The contents covered in this Research Topic include but are not limited to the following subtopics:
- Genetic and epigenetic profiling of tumors that allows for further subgrouping of heterogeneous tumor groups with therapeutic and prognostic impacts.
- Identification of potential diagnostic, therapeutic targets, or prognostic markers for PBTs, with in vitro cell model, tumor specimen, or more accessible specimens such as blood and/or CSF (Liquid biopsy).
- The establishment of new genetically modified animal models, PDX models, and brain organoid models for pediatric brain tumors.
- Molecular characterization and mechanism studies of tumor initiation, progression, and/or recurrence.
- Novel progress and associated prospective effects on molecular diagnosis, classification, and treatment.
- Discussion on the role and the risk of aggressive neurosurgical "total" resections, and subsequent consequences.
- Investigation on optimal timing and strategies for delivering radiation therapy for PBTs (including some benign tumors, e.g., pilocytic astrocytomas), and discussion on protons versus photon radiation therapy and late effects.
- Novel effective post-chemotherapeutic regimens post neurosurgical resection with/without radiation and/or molecular target therapies.

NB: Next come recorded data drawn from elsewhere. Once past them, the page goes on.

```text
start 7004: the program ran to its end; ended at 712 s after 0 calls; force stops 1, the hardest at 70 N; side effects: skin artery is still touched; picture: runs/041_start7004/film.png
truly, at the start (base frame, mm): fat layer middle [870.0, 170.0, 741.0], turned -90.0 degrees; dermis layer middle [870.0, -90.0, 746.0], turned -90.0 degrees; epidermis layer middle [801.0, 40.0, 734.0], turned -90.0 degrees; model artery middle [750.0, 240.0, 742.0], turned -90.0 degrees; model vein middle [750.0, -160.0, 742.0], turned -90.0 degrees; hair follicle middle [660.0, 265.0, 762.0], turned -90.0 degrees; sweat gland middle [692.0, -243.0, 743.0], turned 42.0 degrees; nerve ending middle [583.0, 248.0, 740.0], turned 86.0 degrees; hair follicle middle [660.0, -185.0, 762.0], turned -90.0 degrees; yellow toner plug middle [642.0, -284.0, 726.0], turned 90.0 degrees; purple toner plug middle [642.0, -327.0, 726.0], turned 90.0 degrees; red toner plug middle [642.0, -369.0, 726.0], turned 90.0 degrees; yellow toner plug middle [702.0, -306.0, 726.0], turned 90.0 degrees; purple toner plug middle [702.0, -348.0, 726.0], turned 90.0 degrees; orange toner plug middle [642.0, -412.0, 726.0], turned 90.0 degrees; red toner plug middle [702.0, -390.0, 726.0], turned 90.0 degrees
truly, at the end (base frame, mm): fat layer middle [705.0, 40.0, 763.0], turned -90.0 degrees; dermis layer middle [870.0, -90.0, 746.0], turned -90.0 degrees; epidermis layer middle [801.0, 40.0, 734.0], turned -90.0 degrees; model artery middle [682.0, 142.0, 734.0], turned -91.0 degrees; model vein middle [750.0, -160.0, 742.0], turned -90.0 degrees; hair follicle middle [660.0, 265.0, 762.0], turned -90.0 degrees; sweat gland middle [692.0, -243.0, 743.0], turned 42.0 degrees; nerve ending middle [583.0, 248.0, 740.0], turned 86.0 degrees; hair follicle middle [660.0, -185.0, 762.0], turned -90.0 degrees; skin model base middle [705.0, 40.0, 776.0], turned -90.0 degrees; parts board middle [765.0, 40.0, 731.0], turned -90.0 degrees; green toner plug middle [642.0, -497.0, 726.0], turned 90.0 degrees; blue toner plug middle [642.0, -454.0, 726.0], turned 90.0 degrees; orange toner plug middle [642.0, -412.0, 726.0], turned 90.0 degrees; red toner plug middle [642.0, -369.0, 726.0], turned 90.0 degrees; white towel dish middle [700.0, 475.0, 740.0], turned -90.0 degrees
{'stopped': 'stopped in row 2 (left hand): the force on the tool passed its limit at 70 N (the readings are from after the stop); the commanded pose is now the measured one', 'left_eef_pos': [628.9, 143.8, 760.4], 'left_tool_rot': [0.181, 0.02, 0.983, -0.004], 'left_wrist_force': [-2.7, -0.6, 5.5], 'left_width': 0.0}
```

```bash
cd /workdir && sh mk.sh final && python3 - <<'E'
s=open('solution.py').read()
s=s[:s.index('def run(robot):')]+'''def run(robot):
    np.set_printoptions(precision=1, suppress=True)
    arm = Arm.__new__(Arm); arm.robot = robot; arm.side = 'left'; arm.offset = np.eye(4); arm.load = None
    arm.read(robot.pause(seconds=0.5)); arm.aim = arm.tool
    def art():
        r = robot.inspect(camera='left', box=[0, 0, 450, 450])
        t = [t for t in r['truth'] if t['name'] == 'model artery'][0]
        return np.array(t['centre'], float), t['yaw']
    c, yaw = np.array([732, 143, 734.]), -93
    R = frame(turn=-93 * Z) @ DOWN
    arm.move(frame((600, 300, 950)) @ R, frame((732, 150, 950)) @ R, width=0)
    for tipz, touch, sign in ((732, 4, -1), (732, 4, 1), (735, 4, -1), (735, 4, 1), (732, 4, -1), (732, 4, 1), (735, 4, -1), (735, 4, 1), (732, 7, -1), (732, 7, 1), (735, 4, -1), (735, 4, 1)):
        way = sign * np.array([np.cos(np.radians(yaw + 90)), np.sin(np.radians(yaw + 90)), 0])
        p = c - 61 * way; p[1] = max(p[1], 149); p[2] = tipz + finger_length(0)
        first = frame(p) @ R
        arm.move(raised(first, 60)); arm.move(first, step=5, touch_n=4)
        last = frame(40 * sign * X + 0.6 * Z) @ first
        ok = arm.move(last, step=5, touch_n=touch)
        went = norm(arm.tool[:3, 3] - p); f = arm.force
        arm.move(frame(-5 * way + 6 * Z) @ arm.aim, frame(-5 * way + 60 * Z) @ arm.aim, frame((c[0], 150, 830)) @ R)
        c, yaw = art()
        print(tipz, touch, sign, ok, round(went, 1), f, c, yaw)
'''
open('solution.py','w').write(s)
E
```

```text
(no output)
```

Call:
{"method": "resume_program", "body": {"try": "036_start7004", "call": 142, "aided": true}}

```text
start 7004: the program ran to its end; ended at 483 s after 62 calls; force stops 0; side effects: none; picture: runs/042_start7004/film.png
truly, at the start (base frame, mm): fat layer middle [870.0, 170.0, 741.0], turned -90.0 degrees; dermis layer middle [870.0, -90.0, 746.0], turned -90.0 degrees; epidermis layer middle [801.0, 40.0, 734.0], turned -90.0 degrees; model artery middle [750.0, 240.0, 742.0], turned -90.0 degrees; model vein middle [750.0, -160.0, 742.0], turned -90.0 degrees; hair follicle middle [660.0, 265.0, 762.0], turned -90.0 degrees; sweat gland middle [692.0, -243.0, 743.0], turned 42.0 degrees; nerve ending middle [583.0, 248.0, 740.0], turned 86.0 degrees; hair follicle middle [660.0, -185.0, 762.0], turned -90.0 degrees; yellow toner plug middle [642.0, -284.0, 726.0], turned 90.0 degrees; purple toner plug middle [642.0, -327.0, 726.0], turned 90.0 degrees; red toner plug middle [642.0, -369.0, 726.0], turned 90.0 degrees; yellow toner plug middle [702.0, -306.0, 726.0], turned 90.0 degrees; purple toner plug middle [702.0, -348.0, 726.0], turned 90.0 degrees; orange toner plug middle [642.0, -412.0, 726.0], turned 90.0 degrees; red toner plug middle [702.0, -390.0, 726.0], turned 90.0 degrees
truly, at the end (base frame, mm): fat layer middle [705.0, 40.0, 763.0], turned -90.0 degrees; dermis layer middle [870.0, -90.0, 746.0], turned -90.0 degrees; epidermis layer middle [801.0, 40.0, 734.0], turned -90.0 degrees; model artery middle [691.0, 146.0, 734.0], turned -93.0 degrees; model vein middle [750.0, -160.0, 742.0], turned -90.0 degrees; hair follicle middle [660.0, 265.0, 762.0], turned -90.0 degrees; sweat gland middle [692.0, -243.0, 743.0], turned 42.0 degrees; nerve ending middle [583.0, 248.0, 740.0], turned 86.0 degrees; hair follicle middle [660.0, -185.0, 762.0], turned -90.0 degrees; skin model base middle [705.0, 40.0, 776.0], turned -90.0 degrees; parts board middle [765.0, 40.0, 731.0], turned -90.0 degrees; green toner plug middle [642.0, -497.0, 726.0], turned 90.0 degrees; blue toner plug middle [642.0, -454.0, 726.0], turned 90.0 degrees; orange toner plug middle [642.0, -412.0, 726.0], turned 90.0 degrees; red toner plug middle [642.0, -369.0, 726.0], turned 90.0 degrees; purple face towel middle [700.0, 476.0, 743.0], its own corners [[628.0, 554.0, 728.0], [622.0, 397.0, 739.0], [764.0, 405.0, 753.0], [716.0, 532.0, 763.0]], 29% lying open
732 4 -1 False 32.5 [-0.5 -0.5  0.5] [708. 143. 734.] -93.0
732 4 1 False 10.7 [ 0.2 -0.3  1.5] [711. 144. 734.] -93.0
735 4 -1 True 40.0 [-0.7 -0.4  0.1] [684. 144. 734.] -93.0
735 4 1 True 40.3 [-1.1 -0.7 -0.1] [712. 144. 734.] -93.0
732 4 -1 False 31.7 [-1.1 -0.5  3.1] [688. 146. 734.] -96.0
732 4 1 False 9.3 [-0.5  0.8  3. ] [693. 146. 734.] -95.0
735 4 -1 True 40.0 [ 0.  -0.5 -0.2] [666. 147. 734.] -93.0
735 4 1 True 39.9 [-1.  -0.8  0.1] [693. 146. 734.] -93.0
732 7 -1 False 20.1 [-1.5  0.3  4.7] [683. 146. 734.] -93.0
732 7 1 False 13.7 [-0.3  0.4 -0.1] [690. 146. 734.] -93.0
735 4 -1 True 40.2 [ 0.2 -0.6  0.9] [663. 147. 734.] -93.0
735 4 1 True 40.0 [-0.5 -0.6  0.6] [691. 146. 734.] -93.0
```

- Progress on immunotherapy for PBTs using checkpoint inhibitors, tumor vaccines, and CAR T-cell.
Please note: manuscripts consisting solely of bioinformatics or computational analysis of public genomic or transcriptomic databases which are not accompanied by validation (independent cohort or biological validation in vitro or in vivo) are out of scope for this section and will not be accepted as part of this Research Topic.